This work addresses the catastrophic forgetting of safety behaviors acquired during reinforcement learning from human feedback (RLHF) when large language models undergo downstream fine-tuning. To mitigate this issue, the authors propose Fine-tuning Robust Policy Optimization (FRPO), a novel approach that proactively enhances policy robustness during the RLHF stage. FRPO employs a max-min optimization framework to maximize the worst-case reward within a KL-divergence-constrained policy neighborhood, thereby stabilizing the policy against subsequent fine-tuning. The method incurs no additional computational overhead and consistently alleviates safety degradation across diverse base models and fine-tuning settings—including supervised fine-tuning (SFT) and reinforcement learning—while preserving performance on downstream tasks and mathematical reasoning benchmarks.
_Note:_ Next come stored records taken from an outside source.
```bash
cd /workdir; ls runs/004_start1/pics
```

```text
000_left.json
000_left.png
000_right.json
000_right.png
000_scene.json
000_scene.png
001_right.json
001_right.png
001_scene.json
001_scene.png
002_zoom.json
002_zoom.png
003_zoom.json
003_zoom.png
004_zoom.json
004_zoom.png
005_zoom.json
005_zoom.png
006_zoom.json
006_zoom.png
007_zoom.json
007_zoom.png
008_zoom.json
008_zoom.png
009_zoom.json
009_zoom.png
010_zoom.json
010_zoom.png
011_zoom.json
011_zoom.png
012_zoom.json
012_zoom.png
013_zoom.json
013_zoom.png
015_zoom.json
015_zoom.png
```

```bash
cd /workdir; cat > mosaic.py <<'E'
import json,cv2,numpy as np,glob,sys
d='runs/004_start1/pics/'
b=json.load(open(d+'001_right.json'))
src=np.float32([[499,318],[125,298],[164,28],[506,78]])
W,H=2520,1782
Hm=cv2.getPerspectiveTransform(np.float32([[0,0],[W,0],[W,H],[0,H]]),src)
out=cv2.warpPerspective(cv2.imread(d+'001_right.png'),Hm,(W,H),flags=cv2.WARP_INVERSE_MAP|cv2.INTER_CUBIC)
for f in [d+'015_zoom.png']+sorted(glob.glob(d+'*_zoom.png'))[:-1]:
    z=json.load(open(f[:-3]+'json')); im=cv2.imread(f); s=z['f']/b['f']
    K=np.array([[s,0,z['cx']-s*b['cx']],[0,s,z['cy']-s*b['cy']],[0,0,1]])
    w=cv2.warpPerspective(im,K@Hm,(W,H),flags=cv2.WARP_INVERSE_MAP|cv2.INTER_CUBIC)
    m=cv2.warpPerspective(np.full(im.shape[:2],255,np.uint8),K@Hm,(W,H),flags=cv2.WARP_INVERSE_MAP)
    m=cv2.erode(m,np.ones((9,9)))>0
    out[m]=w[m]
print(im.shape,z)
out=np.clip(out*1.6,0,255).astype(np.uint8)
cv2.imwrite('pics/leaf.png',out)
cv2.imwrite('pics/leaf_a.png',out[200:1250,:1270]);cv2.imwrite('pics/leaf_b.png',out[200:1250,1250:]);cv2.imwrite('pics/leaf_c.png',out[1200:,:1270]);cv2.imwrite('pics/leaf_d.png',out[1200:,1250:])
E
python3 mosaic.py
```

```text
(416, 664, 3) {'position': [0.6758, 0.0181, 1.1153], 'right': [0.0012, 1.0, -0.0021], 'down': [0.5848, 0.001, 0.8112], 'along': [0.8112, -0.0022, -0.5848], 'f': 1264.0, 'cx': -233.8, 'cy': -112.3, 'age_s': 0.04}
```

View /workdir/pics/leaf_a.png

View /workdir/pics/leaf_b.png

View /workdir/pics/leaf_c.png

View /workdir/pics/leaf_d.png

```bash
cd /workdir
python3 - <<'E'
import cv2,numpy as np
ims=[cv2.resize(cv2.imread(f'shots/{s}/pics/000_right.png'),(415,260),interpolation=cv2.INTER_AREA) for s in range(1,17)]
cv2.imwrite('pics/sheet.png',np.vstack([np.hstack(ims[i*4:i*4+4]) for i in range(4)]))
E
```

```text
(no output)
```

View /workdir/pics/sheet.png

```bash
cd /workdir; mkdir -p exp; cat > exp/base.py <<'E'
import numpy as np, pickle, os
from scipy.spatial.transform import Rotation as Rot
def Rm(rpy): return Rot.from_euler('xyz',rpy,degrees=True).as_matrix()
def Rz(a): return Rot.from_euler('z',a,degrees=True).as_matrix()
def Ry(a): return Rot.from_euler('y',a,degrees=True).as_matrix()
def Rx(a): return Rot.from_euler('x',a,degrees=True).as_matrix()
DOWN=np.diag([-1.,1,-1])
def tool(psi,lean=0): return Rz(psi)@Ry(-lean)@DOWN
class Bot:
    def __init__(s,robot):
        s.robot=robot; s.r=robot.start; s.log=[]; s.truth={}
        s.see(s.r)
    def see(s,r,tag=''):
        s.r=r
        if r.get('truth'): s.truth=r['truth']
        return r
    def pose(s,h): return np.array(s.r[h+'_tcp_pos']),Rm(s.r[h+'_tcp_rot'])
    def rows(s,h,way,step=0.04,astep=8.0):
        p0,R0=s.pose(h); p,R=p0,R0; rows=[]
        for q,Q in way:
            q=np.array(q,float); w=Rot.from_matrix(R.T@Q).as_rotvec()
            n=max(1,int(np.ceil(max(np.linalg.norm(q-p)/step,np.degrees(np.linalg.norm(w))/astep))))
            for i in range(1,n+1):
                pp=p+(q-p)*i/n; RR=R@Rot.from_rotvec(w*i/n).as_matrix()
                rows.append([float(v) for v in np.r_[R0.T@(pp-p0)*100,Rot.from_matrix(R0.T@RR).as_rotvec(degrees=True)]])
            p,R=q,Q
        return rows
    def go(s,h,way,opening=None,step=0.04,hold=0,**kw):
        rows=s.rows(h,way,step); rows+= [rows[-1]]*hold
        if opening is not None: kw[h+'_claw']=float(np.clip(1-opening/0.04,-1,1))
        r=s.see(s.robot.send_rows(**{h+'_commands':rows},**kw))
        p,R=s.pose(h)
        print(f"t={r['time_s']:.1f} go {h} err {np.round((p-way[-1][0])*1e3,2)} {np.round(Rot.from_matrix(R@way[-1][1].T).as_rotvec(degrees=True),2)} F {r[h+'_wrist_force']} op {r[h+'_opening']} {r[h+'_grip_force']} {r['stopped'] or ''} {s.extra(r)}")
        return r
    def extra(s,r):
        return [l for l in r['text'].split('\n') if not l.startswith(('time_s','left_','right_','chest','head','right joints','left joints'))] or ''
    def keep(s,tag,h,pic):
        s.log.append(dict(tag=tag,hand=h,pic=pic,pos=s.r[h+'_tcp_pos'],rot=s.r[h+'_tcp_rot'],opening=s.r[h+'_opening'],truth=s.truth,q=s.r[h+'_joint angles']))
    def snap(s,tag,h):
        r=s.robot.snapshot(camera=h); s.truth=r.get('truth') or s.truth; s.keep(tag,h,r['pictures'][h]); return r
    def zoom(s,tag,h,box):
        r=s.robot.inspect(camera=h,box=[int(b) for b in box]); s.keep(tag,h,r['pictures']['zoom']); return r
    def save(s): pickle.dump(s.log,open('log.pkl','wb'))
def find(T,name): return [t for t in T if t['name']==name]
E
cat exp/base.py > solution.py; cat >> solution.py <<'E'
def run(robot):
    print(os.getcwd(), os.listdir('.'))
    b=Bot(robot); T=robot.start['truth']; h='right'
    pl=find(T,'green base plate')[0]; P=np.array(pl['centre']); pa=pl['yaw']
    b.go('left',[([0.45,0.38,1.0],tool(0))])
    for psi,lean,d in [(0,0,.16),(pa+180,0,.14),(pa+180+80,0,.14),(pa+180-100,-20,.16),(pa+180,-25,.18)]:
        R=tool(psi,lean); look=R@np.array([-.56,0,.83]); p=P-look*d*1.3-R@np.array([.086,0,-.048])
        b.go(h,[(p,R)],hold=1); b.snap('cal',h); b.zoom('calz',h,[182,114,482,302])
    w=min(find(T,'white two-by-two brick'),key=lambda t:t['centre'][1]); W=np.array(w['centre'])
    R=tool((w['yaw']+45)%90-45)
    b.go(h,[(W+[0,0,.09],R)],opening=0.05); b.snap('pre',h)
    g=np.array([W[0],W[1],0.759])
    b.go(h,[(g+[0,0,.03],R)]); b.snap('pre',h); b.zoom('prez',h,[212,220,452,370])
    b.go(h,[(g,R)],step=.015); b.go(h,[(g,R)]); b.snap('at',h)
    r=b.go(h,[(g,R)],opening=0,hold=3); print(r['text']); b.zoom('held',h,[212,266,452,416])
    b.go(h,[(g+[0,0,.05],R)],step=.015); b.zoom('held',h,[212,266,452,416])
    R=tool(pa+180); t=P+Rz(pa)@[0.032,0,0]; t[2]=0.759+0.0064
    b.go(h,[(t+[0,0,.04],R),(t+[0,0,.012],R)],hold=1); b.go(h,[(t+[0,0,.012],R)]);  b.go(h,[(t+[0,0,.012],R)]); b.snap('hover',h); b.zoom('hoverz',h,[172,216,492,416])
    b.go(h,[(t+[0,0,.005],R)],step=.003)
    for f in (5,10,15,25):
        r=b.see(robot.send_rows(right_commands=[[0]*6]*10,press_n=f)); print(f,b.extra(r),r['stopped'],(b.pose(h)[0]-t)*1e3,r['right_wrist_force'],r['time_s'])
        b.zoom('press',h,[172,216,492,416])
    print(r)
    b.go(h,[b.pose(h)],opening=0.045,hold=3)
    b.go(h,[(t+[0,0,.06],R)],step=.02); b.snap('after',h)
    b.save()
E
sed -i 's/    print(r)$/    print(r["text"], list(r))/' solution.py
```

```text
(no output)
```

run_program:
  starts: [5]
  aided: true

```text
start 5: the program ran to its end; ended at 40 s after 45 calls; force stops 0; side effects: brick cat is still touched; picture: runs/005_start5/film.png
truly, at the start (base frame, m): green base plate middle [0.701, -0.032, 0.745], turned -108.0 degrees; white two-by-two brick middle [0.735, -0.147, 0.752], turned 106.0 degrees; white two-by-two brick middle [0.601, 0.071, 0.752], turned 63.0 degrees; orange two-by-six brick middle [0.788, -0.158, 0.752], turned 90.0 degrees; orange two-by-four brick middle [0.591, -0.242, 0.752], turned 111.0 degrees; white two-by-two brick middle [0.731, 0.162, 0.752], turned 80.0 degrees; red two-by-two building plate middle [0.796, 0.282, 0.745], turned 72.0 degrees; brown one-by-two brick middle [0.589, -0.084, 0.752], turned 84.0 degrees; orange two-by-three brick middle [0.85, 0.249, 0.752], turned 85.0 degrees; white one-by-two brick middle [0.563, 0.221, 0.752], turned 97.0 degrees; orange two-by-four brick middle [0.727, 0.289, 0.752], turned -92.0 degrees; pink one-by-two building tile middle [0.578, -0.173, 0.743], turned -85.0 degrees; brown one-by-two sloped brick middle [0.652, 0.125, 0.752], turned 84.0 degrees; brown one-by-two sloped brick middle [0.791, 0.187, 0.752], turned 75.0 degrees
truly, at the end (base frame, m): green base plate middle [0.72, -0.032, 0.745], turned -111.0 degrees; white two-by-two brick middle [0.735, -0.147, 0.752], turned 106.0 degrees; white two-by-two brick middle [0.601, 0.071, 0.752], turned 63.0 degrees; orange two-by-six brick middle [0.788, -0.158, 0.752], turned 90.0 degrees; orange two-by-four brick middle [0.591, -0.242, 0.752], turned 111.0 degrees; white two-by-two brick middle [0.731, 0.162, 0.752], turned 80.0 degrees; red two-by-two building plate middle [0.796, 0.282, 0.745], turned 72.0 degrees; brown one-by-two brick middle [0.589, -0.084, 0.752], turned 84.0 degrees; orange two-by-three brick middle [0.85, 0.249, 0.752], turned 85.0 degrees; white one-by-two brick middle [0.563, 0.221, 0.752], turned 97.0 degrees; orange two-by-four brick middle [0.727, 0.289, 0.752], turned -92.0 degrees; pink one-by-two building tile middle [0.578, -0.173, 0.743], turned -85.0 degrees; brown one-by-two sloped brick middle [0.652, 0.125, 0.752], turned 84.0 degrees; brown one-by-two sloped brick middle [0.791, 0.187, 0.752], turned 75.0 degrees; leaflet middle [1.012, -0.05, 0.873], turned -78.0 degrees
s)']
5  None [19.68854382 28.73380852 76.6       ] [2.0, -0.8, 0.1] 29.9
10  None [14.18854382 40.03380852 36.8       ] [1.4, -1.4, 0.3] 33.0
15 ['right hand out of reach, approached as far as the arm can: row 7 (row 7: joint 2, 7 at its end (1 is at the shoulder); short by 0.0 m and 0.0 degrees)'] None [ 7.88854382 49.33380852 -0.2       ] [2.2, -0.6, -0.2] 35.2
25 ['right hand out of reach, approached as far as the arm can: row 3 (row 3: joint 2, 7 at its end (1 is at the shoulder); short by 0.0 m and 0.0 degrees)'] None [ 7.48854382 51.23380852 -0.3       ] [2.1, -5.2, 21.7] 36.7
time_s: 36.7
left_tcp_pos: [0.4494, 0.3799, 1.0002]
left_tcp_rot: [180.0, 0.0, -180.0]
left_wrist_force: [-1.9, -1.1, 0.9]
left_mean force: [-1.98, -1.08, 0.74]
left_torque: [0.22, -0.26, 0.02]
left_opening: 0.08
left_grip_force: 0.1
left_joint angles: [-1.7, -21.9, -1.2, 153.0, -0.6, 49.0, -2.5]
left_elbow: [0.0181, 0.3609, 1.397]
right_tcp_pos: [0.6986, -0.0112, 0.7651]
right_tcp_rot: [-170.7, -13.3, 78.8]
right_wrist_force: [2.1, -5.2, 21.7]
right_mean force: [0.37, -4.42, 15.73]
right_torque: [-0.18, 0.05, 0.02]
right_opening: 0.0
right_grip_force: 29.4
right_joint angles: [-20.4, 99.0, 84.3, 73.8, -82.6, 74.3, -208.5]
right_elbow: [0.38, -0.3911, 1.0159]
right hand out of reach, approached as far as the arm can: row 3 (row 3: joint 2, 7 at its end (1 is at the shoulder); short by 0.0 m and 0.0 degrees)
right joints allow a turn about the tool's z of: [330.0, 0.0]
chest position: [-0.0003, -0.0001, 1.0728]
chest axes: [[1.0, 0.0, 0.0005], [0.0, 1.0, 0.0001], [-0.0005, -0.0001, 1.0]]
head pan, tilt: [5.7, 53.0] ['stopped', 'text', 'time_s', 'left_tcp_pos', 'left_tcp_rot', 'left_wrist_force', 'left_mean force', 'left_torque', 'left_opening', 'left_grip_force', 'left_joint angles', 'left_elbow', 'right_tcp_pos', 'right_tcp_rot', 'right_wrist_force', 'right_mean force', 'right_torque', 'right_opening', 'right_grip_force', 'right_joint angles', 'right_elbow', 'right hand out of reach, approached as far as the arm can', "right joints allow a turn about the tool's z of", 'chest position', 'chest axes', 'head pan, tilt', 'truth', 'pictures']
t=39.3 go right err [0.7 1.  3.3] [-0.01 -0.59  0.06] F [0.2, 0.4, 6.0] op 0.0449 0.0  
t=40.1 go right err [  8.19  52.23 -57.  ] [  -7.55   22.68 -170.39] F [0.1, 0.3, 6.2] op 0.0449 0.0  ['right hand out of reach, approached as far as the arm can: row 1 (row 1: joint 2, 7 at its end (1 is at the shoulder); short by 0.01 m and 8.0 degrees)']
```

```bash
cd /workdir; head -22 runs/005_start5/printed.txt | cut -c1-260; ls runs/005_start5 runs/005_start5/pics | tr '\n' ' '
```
Large language models are commonly trained through multi-stage post-training: first via RLHF, then fine-tuned for other downstream objectives. Yet even small downstream updates can compromise earlier learned behaviors (e.g., safety), exposing a brittleness known as catastrophic forgetting. This suggests standard RLHF objectives do not guarantee robustness to future adaptation. To address it, most prior work designs downstream-time methods to preserve previously learned behaviors. We argue that preventing this requires pre-finetuning robustness: the base policy should avoid brittle high-reward solutions whose reward drops sharply under standard fine-tuning. We propose Fine-tuning Robust Policy Optimization (FRPO), a robust RLHF framework that optimizes reward not only at the current policy, but across a KL-bounded neighborhood of policies reachable by downstream adaptation. The key idea is to ensure reward stability under policy shifts via a max-min formulation. By modifying GRPO, we develop an algorithm with no extra computation, and empirically show it substantially reduces safety degradation across multiple base models and downstream fine-tuning regimes (SFT and RL) while preserving downstream task performance. We further study a math-focused RL setting, demonstrating that FRPO preserves accuracy under subsequent fine-tuning.